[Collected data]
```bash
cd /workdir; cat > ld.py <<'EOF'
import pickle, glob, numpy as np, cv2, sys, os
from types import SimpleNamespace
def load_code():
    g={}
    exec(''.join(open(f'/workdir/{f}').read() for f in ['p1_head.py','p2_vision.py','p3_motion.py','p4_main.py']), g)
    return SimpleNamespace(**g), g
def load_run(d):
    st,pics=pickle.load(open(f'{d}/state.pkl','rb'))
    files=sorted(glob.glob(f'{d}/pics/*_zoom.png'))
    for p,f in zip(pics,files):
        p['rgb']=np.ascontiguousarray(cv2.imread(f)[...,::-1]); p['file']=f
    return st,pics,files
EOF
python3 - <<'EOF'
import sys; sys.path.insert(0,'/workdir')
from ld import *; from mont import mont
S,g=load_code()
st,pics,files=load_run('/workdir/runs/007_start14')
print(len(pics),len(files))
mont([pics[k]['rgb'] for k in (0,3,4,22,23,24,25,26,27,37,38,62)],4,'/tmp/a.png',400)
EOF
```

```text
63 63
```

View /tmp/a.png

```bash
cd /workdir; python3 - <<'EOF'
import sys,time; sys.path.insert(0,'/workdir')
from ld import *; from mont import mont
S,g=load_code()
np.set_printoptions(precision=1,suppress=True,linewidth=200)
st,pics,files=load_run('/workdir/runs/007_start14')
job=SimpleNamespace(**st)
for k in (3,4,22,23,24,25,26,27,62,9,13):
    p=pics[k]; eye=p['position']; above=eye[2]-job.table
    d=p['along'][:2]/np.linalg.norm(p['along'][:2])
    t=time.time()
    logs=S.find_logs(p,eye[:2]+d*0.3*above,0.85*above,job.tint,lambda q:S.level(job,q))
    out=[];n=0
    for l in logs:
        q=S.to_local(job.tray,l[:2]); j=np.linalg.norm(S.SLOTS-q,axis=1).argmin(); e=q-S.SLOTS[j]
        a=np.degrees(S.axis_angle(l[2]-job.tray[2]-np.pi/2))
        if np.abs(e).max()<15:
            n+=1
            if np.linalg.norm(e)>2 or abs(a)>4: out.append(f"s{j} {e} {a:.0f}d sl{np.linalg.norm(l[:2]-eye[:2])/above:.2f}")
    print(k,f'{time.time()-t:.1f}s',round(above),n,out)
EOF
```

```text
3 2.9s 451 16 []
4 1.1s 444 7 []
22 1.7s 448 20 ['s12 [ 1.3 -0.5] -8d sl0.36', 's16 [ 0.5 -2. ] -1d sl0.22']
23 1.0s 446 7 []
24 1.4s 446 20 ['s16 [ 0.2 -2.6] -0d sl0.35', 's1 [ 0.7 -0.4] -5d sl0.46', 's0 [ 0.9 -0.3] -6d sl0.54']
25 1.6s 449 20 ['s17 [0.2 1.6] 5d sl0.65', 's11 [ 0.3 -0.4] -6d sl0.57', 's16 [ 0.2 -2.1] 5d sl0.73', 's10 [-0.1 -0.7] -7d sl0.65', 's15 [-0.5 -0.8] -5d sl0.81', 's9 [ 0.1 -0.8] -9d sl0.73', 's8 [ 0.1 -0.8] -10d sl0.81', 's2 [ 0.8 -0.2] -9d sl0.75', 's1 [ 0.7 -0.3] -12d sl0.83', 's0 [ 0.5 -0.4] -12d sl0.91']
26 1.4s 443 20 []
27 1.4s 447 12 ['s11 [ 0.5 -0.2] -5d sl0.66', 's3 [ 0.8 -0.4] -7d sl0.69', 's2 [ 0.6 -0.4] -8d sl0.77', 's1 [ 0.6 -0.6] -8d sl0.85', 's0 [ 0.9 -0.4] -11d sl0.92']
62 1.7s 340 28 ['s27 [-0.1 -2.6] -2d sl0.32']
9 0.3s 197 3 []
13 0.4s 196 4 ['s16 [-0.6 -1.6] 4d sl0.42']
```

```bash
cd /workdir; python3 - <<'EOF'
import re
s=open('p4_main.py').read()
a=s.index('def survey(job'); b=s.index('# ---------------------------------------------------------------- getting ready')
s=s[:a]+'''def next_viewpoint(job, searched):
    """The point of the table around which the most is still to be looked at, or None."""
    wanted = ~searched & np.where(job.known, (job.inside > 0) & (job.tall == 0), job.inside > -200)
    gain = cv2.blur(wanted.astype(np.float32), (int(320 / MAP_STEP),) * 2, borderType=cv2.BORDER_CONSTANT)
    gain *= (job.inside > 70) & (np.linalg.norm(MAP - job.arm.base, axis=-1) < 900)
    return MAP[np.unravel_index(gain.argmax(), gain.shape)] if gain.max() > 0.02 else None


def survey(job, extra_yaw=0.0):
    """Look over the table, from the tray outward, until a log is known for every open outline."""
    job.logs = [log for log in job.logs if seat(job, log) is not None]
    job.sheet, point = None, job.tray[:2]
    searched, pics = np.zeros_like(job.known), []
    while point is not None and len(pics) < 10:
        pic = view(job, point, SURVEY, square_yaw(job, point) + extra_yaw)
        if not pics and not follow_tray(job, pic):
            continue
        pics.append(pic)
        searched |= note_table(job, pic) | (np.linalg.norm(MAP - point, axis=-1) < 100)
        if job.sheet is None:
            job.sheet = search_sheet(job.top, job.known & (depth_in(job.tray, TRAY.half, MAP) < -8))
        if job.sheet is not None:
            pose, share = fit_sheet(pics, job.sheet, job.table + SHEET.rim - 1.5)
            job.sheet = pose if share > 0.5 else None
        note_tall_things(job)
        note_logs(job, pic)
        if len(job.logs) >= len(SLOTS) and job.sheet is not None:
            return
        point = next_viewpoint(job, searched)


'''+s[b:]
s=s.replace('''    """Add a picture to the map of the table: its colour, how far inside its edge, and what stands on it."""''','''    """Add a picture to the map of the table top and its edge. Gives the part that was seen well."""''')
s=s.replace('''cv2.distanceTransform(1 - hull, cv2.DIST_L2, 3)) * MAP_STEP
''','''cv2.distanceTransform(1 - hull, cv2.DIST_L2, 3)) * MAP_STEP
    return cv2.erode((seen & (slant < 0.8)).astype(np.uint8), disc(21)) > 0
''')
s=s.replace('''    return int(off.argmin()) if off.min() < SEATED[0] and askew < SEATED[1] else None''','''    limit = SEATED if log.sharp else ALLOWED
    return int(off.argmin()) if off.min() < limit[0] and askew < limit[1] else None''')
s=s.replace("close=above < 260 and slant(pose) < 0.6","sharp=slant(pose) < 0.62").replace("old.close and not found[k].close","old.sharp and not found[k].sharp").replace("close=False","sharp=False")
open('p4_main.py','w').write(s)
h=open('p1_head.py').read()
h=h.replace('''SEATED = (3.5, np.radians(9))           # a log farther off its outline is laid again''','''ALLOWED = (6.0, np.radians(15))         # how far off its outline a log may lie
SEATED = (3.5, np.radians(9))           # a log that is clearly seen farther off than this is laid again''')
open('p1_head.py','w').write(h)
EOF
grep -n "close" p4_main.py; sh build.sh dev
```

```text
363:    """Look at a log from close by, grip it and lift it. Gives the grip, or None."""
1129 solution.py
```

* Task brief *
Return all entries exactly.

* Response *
```bash
cd /workdir; cat > ld.py <<'EOF'
import pickle, glob, numpy as np, cv2, sys, os
from types import SimpleNamespace
def load_code():
    g={}
    exec(''.join(open(f'/workdir/{f}').read() for f in ['p1_head.py','p2_vision.py','p3_motion.py','p4_main.py']), g)
    return SimpleNamespace(**g), g
def load_run(d):
    st,pics=pickle.load(open(f'{d}/state.pkl','rb'))
    files=sorted(glob.glob(f'{d}/pics/*_zoom.png'))
    for p,f in zip(pics,files):
        p['rgb']=np.ascontiguousarray(cv2.imread(f)[...,::-1]); p['file']=f
    return st,pics,files
EOF
python3 - <<'EOF'
import sys; sys.path.insert(0,'/workdir')
from ld import *; from mont import mont
S,g=load_code()
st,pics,files=load_run('/workdir/runs/007_start14')
print(len(pics),len(files))
mont([pics[k]['rgb'] for k in (0,3,4,22,23,24,25,26,27,37,38,62)],4,'/tmp/a.png',400)
EOF
```

```text
63 63
```

View /tmp/a.png

```bash
cd /workdir; python3 - <<'EOF'
import sys,time; sys.path.insert(0,'/workdir')
from ld import *; from mont import mont
S,g=load_code()
np.set_printoptions(precision=1,suppress=True,linewidth=200)
st,pics,files=load_run('/workdir/runs/007_start14')
job=SimpleNamespace(**st)
for k in (3,4,22,23,24,25,26,27,62,9,13):
    p=pics[k]; eye=p['position']; above=eye[2]-job.table
    d=p['along'][:2]/np.linalg.norm(p['along'][:2])
    t=time.time()
    logs=S.find_logs(p,eye[:2]+d*0.3*above,0.85*above,job.tint,lambda q:S.level(job,q))
    out=[];n=0
    for l in logs:
        q=S.to_local(job.tray,l[:2]); j=np.linalg.norm(S.SLOTS-q,axis=1).argmin(); e=q-S.SLOTS[j]
        a=np.degrees(S.axis_angle(l[2]-job.tray[2]-np.pi/2))
        if np.abs(e).max()<15:
            n+=1
            if np.linalg.norm(e)>2 or abs(a)>4: out.append(f"s{j} {e} {a:.0f}d sl{np.linalg.norm(l[:2]-eye[:2])/above:.2f}")
    print(k,f'{time.time()-t:.1f}s',round(above),n,out)
EOF
```

```text
3 2.9s 451 16 []
4 1.1s 444 7 []
22 1.7s 448 20 ['s12 [ 1.3 -0.5] -8d sl0.36', 's16 [ 0.5 -2. ] -1d sl0.22']
23 1.0s 446 7 []
24 1.4s 446 20 ['s16 [ 0.2 -2.6] -0d sl0.35', 's1 [ 0.7 -0.4] -5d sl0.46', 's0 [ 0.9 -0.3] -6d sl0.54']
25 1.6s 449 20 ['s17 [0.2 1.6] 5d sl0.65', 's11 [ 0.3 -0.4] -6d sl0.57', 's16 [ 0.2 -2.1] 5d sl0.73', 's10 [-0.1 -0.7] -7d sl0.65', 's15 [-0.5 -0.8] -5d sl0.81', 's9 [ 0.1 -0.8] -9d sl0.73', 's8 [ 0.1 -0.8] -10d sl0.81', 's2 [ 0.8 -0.2] -9d sl0.75', 's1 [ 0.7 -0.3] -12d sl0.83', 's0 [ 0.5 -0.4] -12d sl0.91']
26 1.4s 443 20 []
27 1.4s 447 12 ['s11 [ 0.5 -0.2] -5d sl0.66', 's3 [ 0.8 -0.4] -7d sl0.69', 's2 [ 0.6 -0.4] -8d sl0.77', 's1 [ 0.6 -0.6] -8d sl0.85', 's0 [ 0.9 -0.4] -11d sl0.92']
62 1.7s 340 28 ['s27 [-0.1 -2.6] -2d sl0.32']
9 0.3s 197 3 []
13 0.4s 196 4 ['s16 [-0.6 -1.6] 4d sl0.42']
```

```bash
cd /workdir; python3 - <<'EOF'
import re
s=open('p4_main.py').read()
a=s.index('def survey(job'); b=s.index('# ---------------------------------------------------------------- getting ready')
s=s[:a]+'''def next_viewpoint(job, searched):
    """The point of the table around which the most is still to be looked at, or None."""
    wanted = ~searched & np.where(job.known, (job.inside > 0) & (job.tall == 0), job.inside > -200)
    gain = cv2.blur(wanted.astype(np.float32), (int(320 / MAP_STEP),) * 2, borderType=cv2.BORDER_CONSTANT)
    gain *= (job.inside > 70) & (np.linalg.norm(MAP - job.arm.base, axis=-1) < 900)
    return MAP[np.unravel_index(gain.argmax(), gain.shape)] if gain.max() > 0.02 else None


def survey(job, extra_yaw=0.0):
    """Look over the table, from the tray outward, until a log is known for every open outline."""
    job.logs = [log for log in job.logs if seat(job, log) is not None]
    job.sheet, point = None, job.tray[:2]
    searched, pics = np.zeros_like(job.known), []
    while point is not None and len(pics) < 10:
        pic = view(job, point, SURVEY, square_yaw(job, point) + extra_yaw)
        if not pics and not follow_tray(job, pic):
            continue
        pics.append(pic)
        searched |= note_table(job, pic) | (np.linalg.norm(MAP - point, axis=-1) < 100)
        if job.sheet is None:
            job.sheet = search_sheet(job.top, job.known & (depth_in(job.tray, TRAY.half, MAP) < -8))
        if job.sheet is not None:
            pose, share = fit_sheet(pics, job.sheet, job.table + SHEET.rim - 1.5)
            job.sheet = pose if share > 0.5 else None
        note_tall_things(job)
        note_logs(job, pic)
        if len(job.logs) >= len(SLOTS) and job.sheet is not None:
            return
        point = next_viewpoint(job, searched)


'''+s[b:]
s=s.replace('''    """Add a picture to the map of the table: its colour, how far inside its edge, and what stands on it."""''','''    """Add a picture to the map of the table top and its edge. Gives the part that was seen well."""''')
s=s.replace('''cv2.distanceTransform(1 - hull, cv2.DIST_L2, 3)) * MAP_STEP
''','''cv2.distanceTransform(1 - hull, cv2.DIST_L2, 3)) * MAP_STEP
    return cv2.erode((seen & (slant < 0.8)).astype(np.uint8), disc(21)) > 0
''')
s=s.replace('''    return int(off.argmin()) if off.min() < SEATED[0] and askew < SEATED[1] else None''','''    limit = SEATED if log.sharp else ALLOWED
    return int(off.argmin()) if off.min() < limit[0] and askew < limit[1] else None''')
s=s.replace("close=above < 260 and slant(pose) < 0.6","sharp=slant(pose) < 0.62").replace("old.close and not found[k].close","old.sharp and not found[k].sharp").replace("close=False","sharp=False")
open('p4_main.py','w').write(s)
h=open('p1_head.py').read()
h=h.replace('''SEATED = (3.5, np.radians(9))           # a log farther off its outline is laid again''','''ALLOWED = (6.0, np.radians(15))         # how far off its outline a log may lie
SEATED = (3.5, np.radians(9))           # a log that is clearly seen farther off than this is laid again''')
open('p1_head.py','w').write(h)
EOF
grep -n "close" p4_main.py; sh build.sh dev
```

```text
363:    """Look at a log from close by, grip it and lift it. Gives the grip, or None."""
1129 solution.py
```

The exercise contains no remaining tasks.